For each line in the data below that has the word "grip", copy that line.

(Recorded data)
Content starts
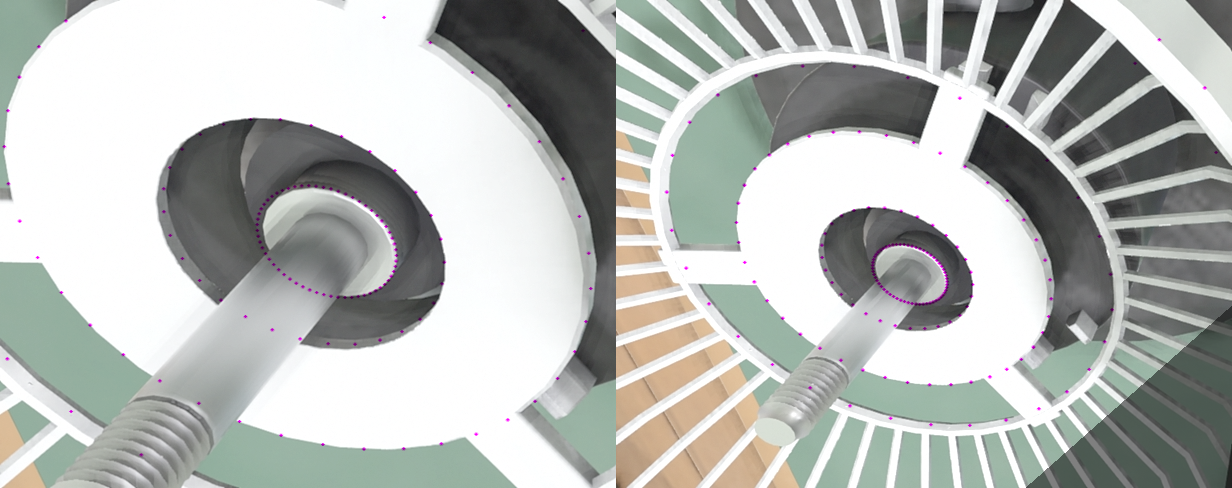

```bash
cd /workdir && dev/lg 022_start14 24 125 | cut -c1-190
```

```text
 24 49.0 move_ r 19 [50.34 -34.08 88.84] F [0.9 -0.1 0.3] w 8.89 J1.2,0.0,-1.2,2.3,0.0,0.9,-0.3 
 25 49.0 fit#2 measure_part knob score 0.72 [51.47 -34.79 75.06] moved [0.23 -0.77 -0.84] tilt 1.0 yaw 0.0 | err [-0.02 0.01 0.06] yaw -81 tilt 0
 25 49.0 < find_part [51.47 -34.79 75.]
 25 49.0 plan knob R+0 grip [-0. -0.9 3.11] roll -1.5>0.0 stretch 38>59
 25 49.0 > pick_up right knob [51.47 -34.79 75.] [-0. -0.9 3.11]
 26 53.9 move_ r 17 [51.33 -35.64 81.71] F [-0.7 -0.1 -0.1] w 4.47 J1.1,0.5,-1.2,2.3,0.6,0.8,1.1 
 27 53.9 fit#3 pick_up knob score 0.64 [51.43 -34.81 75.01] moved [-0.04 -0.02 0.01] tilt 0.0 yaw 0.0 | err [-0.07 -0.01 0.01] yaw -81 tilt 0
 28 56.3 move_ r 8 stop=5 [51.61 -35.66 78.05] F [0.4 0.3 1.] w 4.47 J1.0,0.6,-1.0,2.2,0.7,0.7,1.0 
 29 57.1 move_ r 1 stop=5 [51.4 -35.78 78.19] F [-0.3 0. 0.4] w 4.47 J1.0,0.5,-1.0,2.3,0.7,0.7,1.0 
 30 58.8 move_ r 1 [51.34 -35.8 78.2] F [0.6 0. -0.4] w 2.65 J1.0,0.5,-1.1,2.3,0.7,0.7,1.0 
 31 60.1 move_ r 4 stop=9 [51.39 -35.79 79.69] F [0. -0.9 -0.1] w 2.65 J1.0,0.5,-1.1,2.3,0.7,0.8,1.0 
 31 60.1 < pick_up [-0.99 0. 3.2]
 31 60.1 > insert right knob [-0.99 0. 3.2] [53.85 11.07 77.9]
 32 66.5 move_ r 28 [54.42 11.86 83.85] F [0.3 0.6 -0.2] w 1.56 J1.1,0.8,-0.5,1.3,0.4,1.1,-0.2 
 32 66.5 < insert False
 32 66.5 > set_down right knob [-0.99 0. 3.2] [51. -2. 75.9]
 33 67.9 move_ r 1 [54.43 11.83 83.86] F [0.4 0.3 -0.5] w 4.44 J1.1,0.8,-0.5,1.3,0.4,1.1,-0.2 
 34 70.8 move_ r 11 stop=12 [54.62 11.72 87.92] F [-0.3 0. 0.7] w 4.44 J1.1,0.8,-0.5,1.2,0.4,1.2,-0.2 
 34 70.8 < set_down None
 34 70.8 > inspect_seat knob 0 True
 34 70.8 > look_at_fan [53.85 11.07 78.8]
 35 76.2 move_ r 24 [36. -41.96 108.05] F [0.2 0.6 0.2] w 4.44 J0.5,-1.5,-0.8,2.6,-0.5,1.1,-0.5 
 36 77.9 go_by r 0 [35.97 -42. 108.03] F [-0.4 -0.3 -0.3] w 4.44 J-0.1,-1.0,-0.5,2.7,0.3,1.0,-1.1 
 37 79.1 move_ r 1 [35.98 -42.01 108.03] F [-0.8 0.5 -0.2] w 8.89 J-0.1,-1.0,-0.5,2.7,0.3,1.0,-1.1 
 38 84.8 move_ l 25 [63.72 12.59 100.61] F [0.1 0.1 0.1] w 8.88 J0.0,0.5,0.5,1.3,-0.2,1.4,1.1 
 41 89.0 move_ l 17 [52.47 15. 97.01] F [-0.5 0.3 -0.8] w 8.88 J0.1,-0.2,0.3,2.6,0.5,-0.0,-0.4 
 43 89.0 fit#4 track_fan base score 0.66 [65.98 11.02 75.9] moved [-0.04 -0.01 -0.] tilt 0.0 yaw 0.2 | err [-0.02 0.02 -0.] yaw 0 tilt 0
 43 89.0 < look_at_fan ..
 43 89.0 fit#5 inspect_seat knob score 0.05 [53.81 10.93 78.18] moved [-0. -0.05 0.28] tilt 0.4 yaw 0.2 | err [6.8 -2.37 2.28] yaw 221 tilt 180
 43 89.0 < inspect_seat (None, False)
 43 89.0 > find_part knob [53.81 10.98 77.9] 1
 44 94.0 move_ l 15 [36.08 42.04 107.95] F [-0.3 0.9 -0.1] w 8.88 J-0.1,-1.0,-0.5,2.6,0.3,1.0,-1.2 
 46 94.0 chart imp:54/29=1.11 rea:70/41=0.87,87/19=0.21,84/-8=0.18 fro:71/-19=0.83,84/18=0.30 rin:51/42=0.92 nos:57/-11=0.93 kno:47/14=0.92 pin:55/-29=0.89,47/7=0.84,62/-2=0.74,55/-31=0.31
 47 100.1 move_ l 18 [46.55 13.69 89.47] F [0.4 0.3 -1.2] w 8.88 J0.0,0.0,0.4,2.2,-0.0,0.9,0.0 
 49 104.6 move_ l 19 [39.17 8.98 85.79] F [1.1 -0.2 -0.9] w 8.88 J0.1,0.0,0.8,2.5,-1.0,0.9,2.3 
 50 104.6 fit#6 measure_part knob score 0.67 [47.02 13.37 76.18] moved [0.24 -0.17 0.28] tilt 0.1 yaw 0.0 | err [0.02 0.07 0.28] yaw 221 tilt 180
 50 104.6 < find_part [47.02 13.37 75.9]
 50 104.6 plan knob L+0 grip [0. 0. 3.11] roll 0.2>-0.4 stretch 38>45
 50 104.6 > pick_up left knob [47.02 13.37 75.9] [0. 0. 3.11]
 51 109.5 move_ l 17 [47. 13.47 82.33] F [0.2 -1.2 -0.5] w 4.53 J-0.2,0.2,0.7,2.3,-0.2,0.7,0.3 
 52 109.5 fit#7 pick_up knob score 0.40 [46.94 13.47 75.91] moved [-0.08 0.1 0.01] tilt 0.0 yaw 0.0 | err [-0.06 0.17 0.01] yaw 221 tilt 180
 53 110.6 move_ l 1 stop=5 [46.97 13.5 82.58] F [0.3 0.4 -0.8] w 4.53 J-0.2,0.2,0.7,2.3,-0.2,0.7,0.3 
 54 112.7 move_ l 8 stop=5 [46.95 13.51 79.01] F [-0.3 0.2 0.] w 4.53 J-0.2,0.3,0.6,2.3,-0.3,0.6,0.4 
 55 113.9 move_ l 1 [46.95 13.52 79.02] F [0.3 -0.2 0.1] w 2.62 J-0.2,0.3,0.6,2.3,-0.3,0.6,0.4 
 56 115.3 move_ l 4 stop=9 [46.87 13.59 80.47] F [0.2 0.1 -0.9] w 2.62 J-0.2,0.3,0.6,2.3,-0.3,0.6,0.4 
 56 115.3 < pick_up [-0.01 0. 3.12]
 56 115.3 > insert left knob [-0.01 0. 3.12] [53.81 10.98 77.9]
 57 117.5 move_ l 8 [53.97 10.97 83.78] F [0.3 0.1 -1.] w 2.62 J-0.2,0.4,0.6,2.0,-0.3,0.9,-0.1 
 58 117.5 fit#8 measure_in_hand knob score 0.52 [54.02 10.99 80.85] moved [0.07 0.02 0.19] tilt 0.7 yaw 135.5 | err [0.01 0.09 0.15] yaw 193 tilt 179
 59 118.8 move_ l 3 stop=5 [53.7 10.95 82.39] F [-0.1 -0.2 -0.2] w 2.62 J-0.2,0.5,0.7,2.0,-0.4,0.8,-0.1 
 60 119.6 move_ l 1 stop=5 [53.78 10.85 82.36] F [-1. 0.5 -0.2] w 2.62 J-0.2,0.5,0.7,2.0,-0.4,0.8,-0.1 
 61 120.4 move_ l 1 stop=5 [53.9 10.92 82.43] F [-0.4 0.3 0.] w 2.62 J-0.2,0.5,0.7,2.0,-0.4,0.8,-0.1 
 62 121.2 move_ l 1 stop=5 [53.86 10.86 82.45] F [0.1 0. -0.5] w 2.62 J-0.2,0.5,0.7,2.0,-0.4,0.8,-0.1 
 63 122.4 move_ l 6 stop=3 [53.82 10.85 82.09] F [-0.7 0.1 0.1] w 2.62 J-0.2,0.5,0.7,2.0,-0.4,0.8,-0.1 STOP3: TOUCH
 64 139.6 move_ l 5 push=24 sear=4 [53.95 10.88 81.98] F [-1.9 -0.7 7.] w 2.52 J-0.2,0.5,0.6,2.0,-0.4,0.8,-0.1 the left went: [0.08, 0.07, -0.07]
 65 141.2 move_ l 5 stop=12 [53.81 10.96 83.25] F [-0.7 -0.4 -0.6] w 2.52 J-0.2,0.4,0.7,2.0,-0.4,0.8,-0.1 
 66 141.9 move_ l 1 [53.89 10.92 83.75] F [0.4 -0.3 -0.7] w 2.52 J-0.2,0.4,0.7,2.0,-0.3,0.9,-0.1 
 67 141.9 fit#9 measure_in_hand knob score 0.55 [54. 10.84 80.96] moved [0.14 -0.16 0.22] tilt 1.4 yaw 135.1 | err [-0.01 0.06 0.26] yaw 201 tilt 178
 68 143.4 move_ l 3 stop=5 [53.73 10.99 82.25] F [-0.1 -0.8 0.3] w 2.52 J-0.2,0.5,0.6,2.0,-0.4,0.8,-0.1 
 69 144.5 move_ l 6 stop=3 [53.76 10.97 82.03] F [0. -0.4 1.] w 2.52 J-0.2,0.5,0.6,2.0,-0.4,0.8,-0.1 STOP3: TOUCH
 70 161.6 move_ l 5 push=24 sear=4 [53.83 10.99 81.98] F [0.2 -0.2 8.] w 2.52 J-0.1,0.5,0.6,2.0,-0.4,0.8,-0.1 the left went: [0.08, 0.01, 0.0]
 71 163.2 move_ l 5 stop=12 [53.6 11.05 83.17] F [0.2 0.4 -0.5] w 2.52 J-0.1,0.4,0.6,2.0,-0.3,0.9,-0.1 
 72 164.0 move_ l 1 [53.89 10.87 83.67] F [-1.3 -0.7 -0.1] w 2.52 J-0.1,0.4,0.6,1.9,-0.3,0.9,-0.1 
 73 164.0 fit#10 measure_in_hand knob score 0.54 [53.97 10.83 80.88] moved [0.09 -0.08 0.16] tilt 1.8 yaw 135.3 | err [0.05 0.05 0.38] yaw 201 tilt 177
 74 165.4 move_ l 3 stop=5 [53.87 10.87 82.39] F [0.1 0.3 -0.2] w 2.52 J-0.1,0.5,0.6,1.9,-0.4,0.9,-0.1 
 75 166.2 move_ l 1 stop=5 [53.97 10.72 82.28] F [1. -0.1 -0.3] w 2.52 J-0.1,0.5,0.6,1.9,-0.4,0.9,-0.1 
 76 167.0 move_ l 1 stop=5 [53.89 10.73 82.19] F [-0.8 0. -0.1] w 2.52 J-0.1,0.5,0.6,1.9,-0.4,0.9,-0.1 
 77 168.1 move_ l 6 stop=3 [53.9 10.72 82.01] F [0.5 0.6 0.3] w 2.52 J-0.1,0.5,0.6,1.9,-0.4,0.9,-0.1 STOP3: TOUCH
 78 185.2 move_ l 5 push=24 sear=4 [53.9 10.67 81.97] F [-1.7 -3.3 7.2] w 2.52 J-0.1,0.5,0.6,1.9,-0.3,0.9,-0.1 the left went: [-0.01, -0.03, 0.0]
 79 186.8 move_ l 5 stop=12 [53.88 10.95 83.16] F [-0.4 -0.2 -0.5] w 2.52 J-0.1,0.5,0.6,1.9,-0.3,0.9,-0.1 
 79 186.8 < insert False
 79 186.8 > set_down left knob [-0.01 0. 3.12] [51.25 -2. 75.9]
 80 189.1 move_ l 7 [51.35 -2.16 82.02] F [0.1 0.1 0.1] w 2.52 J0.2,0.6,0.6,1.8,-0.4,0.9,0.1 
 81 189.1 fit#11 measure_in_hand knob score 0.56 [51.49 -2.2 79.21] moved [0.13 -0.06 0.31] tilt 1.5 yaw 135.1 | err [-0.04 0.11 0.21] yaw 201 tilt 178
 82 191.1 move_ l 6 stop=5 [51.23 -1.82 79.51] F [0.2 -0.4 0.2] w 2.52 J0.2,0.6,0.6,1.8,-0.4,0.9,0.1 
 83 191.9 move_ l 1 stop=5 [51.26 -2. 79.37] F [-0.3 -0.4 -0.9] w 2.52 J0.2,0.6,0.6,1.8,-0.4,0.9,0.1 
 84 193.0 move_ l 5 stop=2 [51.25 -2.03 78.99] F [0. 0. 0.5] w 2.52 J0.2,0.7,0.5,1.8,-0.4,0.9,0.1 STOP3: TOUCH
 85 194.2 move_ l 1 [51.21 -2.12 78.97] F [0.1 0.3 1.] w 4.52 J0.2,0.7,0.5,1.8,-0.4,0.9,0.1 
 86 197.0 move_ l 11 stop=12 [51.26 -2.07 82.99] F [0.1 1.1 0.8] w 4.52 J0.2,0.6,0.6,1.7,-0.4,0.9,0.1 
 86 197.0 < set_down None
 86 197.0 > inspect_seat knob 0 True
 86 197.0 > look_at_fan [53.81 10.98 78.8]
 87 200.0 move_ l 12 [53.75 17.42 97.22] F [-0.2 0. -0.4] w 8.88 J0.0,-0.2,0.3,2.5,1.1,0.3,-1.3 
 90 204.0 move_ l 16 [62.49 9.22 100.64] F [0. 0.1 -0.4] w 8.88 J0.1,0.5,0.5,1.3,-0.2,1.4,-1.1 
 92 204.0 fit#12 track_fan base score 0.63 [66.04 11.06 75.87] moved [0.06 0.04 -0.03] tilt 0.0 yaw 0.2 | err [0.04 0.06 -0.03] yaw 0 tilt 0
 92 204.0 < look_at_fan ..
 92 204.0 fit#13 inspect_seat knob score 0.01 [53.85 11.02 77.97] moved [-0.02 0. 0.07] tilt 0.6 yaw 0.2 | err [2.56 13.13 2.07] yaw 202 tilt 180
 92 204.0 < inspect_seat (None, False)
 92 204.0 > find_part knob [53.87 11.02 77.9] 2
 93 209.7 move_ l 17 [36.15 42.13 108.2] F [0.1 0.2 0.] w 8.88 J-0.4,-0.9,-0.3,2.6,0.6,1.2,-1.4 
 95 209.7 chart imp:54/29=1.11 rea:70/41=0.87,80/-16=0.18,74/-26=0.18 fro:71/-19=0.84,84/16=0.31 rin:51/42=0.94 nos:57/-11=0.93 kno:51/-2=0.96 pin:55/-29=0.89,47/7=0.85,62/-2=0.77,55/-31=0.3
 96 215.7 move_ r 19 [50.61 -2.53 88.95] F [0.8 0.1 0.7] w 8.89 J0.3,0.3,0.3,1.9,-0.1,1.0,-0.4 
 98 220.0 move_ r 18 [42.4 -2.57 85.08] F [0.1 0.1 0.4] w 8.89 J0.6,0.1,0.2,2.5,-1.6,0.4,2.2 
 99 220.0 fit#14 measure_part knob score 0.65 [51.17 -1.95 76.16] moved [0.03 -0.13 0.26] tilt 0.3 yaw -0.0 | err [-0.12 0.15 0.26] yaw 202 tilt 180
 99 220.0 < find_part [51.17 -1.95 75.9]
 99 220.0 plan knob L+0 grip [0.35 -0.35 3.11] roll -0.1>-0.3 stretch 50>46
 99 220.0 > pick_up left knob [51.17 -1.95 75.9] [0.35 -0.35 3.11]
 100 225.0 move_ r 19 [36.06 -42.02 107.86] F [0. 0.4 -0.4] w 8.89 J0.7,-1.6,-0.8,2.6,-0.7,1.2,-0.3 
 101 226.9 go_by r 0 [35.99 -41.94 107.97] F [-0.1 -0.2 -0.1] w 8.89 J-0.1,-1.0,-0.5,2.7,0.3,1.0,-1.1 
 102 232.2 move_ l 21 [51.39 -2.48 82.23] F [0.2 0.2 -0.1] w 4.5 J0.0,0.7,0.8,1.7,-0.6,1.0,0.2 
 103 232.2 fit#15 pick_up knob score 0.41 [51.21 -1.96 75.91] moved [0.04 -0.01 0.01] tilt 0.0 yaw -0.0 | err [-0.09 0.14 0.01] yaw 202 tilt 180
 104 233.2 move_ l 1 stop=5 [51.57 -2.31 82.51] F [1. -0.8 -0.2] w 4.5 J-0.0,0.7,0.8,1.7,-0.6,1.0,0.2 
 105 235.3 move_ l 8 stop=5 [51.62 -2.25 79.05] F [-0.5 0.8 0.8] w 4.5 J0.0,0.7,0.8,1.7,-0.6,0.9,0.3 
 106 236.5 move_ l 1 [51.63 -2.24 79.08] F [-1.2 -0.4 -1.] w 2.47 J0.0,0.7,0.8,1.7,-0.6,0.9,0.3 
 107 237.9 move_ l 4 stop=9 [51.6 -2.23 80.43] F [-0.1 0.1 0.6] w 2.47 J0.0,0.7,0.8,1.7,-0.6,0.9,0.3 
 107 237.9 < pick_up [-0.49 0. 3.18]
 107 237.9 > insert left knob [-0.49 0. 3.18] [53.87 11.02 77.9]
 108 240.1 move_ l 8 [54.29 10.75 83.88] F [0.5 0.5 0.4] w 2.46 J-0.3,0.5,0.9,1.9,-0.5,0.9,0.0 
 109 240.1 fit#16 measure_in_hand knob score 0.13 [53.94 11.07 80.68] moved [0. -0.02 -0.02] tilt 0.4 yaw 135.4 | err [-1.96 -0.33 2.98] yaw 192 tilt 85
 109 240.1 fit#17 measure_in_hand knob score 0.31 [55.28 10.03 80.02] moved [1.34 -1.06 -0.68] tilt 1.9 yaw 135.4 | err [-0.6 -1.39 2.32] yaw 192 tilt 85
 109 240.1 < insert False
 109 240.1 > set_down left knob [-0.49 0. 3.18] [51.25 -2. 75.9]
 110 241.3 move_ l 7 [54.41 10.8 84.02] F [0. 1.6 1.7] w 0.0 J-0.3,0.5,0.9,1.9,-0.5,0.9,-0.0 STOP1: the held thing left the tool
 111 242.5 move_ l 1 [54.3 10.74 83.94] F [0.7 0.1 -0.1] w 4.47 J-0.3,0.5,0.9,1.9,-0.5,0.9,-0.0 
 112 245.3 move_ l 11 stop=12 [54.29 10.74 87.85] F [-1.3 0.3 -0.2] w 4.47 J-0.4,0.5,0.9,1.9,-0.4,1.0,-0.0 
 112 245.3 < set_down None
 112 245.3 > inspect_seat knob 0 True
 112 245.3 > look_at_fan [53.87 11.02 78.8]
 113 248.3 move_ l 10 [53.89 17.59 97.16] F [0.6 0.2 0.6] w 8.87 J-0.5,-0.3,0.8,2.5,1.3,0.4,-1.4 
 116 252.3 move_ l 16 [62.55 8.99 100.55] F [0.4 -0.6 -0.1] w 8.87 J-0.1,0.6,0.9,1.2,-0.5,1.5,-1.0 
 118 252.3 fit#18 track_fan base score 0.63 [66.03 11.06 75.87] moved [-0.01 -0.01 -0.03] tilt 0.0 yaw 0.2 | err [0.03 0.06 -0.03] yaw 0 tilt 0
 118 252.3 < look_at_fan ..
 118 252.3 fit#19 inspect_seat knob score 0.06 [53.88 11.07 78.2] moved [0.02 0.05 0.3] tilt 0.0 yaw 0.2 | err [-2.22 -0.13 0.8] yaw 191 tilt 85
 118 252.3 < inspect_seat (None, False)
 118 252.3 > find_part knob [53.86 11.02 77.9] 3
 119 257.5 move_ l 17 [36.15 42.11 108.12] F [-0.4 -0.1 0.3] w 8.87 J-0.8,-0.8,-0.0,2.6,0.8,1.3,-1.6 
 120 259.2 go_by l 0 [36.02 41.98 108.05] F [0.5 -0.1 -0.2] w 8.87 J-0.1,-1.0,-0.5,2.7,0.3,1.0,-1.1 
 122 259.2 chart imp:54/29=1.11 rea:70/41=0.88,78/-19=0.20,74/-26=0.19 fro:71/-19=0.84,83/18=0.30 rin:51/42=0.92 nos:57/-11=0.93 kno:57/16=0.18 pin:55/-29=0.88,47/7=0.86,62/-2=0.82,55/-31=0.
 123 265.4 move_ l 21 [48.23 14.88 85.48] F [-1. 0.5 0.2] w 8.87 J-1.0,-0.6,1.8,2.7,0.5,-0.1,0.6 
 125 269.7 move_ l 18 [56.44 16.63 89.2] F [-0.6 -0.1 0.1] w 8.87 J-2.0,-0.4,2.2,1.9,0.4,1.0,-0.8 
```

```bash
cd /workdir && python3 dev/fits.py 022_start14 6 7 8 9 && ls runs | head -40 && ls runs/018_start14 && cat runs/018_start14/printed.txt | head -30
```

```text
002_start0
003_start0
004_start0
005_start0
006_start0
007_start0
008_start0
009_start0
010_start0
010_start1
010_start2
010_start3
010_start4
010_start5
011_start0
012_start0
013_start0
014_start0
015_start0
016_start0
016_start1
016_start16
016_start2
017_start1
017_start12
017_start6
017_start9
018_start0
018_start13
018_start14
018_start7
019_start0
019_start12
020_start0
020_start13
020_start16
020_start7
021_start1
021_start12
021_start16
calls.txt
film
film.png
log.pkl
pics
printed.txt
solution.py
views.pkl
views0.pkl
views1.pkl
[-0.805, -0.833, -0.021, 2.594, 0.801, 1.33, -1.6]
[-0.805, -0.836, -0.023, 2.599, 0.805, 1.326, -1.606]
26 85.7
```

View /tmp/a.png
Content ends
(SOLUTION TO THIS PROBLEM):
 25 49.0 plan knob R+0 grip [-0. -0.9 3.11] roll -1.5>0.0 stretch 38>59
 50 104.6 plan knob L+0 grip [0. 0. 3.11] roll 0.2>-0.4 stretch 38>45
 99 220.0 plan knob L+0 grip [0.35 -0.35 3.11] roll -0.1>-0.3 stretch 50>46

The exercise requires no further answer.